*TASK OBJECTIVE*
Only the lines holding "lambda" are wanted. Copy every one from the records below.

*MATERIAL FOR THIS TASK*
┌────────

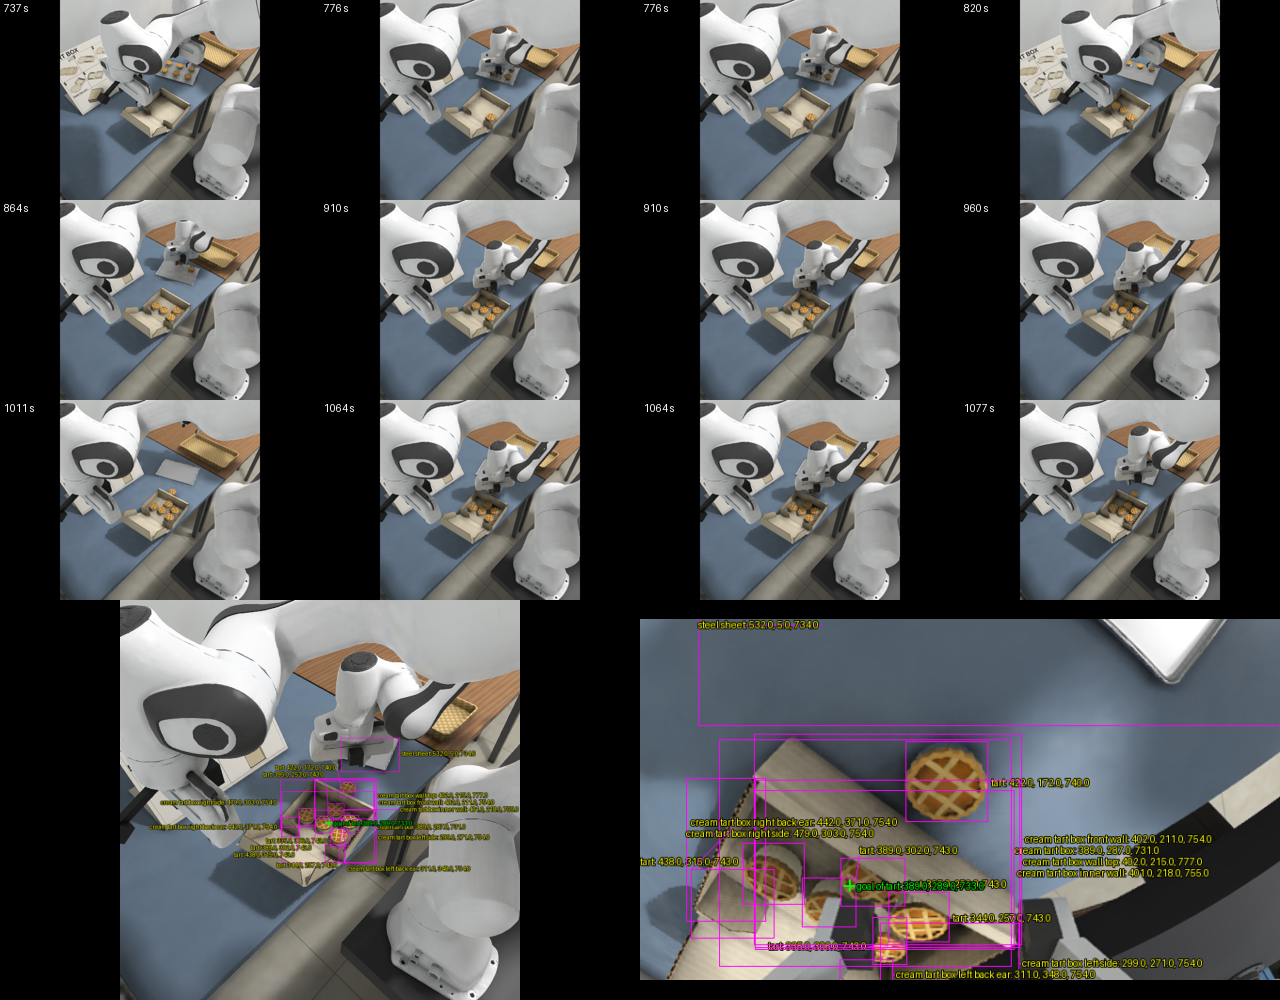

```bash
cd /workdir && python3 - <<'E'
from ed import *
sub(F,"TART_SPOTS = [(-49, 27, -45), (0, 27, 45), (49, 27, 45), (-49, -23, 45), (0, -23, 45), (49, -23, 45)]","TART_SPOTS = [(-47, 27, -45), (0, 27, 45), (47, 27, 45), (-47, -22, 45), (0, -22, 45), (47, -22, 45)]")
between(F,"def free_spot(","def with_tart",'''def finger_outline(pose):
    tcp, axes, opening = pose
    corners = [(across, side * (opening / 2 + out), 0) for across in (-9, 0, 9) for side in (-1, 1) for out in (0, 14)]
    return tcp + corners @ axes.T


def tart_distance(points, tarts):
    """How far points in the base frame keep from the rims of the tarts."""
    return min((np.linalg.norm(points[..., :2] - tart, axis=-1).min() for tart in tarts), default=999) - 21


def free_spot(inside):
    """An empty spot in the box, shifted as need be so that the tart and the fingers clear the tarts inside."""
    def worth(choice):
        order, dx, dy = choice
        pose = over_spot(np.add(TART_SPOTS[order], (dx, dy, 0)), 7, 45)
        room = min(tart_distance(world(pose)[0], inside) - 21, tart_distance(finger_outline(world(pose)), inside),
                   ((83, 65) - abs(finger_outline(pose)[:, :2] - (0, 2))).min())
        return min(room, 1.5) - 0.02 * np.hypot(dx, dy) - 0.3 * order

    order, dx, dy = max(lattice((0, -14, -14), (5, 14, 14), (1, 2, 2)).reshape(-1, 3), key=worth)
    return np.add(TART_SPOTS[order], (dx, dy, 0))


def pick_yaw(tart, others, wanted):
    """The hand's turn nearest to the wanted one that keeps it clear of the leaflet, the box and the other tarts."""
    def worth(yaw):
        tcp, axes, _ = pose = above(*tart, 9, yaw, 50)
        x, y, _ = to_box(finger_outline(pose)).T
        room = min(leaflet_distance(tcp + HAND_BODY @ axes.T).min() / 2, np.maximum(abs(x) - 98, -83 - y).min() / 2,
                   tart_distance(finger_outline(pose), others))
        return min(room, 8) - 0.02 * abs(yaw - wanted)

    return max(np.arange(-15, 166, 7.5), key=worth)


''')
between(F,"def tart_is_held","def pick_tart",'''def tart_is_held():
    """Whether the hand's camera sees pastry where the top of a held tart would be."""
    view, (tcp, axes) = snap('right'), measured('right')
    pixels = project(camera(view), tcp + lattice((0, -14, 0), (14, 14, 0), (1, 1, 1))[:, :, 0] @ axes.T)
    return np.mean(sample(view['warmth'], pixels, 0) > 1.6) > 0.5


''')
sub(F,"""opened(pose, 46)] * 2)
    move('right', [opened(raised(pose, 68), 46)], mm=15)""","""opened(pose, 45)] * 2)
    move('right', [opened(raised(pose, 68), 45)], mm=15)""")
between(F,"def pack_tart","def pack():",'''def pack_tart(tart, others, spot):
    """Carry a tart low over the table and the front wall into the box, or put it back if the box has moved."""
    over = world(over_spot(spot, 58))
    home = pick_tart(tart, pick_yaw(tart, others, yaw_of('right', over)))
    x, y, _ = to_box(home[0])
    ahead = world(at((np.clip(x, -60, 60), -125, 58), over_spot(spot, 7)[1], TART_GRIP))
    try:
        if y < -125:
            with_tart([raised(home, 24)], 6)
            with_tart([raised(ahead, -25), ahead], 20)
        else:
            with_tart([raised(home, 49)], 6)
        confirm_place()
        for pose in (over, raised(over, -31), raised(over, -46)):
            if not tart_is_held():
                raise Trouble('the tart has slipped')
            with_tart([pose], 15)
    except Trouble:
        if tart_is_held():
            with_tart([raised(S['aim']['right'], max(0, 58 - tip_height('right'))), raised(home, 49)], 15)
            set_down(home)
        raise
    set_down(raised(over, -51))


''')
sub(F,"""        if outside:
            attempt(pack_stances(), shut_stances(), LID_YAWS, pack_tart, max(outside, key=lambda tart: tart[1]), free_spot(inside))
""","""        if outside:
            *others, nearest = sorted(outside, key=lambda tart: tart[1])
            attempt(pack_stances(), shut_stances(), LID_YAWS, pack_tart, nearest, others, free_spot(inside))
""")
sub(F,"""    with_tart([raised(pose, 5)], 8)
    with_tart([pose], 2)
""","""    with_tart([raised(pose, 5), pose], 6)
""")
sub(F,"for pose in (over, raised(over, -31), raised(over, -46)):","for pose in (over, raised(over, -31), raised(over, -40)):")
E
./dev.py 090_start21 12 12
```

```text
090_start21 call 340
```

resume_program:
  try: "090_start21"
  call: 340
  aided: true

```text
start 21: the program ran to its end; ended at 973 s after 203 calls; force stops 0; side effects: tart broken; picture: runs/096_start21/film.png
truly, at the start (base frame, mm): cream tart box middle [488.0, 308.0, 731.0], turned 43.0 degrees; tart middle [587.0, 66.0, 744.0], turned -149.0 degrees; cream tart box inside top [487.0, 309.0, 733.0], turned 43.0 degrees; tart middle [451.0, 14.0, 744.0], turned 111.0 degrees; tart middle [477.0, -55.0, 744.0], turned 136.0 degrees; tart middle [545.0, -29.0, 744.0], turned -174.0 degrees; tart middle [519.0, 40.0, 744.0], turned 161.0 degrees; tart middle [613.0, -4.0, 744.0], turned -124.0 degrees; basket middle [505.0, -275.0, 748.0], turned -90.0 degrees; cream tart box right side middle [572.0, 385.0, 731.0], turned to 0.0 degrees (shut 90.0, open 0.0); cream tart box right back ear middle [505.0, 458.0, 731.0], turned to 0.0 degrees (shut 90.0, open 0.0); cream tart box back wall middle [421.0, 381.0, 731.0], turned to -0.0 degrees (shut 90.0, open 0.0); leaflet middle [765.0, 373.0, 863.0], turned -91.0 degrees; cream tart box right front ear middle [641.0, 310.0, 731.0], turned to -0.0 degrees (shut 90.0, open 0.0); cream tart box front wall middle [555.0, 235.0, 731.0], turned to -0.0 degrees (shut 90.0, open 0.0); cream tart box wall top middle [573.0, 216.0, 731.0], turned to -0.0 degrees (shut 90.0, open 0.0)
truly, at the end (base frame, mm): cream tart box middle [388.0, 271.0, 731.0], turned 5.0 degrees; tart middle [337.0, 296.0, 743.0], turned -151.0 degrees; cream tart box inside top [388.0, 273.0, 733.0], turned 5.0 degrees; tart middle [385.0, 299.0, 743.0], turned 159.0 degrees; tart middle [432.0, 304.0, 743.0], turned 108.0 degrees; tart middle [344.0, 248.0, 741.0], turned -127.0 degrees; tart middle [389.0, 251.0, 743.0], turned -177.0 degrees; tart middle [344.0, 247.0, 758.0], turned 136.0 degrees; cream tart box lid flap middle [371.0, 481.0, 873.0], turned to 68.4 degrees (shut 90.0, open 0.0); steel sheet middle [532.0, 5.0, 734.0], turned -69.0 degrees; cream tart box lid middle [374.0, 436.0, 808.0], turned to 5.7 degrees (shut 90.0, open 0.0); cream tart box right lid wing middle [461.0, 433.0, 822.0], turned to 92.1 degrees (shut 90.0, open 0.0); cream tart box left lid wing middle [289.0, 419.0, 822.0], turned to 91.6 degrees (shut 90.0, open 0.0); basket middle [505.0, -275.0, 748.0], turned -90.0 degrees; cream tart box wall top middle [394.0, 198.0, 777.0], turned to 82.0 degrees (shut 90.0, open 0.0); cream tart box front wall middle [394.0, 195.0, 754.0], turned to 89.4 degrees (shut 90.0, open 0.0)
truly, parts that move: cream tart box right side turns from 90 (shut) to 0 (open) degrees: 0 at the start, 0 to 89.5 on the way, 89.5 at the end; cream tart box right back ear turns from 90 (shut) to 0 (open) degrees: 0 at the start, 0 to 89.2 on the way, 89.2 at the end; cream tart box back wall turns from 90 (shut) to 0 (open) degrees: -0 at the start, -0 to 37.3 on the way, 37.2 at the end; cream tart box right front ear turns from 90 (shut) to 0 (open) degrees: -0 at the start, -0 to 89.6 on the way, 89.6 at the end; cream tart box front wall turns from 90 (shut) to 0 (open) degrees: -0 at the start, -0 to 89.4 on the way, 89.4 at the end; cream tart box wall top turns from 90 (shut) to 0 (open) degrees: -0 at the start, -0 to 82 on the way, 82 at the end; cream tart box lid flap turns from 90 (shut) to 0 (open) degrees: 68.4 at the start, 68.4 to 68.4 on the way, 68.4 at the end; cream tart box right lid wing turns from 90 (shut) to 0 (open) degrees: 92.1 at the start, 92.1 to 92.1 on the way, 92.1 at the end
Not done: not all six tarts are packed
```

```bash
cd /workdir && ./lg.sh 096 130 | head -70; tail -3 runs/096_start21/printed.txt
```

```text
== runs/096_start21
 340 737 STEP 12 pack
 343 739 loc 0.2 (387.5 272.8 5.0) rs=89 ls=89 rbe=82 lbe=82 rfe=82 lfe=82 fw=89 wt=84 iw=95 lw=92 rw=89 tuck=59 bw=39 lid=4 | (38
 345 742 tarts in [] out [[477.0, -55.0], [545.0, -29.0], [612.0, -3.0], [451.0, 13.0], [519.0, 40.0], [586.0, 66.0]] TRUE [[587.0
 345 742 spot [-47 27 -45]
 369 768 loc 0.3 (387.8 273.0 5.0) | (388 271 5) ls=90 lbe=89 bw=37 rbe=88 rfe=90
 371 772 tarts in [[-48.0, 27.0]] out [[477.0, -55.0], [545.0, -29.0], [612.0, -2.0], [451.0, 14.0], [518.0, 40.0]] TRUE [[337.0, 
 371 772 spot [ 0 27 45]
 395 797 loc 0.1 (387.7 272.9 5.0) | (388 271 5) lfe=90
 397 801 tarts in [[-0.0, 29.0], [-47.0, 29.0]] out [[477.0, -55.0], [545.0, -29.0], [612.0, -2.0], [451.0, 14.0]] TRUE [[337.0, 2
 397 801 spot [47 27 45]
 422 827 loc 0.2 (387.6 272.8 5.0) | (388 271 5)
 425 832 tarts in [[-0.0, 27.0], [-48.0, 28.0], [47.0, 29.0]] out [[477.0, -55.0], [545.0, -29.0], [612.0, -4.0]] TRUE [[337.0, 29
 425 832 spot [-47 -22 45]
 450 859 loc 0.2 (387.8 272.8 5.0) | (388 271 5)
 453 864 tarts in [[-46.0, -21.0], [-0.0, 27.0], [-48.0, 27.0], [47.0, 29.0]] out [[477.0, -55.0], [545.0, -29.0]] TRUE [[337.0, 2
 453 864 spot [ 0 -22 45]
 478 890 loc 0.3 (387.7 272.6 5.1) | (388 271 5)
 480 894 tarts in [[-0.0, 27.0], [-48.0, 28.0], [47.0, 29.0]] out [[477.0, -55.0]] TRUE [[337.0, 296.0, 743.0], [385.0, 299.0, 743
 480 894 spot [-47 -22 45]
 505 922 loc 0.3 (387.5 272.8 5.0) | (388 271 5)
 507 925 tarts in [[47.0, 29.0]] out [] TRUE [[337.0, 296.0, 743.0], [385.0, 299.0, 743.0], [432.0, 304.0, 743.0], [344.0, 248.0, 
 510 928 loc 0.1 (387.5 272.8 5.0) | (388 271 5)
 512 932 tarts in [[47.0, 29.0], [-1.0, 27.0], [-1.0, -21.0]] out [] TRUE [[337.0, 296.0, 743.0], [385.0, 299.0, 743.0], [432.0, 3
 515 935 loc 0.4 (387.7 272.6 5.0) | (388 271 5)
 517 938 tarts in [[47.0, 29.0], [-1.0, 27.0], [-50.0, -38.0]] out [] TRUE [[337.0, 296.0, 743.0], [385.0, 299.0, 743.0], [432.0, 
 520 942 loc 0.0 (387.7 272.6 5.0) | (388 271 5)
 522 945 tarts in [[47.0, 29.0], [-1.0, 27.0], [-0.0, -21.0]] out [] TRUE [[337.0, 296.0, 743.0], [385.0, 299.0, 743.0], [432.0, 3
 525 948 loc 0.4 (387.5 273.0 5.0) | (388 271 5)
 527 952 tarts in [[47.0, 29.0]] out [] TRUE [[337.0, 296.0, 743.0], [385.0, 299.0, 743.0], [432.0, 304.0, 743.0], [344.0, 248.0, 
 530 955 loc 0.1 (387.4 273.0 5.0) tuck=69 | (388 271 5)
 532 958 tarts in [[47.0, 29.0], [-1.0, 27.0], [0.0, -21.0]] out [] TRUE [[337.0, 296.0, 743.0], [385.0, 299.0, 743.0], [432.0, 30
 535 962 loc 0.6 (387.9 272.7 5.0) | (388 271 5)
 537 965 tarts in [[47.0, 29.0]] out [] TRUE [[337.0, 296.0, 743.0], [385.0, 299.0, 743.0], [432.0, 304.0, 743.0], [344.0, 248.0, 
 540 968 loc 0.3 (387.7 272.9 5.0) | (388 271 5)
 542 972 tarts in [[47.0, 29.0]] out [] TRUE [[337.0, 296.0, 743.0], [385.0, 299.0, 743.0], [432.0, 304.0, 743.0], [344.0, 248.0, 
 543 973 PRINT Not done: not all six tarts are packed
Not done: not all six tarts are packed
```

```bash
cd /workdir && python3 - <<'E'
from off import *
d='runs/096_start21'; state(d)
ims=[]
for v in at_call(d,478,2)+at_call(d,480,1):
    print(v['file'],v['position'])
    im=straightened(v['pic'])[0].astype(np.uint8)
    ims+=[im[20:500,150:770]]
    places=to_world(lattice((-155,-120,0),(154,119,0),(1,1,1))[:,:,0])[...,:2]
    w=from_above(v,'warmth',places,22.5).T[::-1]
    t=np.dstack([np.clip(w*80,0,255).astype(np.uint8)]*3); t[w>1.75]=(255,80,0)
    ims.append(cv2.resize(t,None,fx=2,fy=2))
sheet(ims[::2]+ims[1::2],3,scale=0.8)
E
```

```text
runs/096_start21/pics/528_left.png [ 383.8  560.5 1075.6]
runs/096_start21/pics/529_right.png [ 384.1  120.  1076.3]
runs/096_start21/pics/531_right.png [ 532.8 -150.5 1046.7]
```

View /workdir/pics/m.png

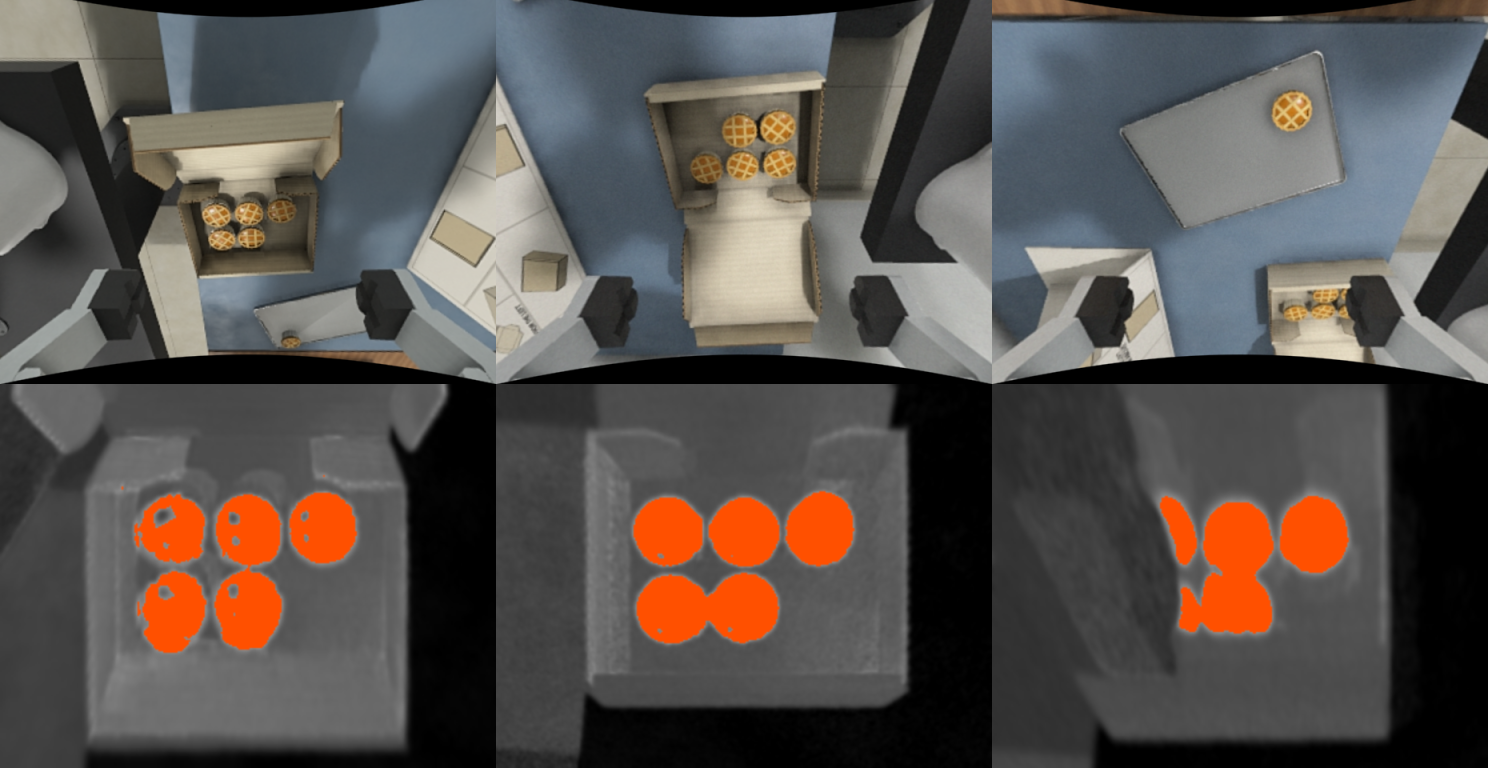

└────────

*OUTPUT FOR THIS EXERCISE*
            attempt(pack_stances(), shut_stances(), LID_YAWS, pack_tart, max(outside, key=lambda tart: tart[1]), free_spot(inside))
            *others, nearest = sorted(outside, key=lambda tart: tart[1])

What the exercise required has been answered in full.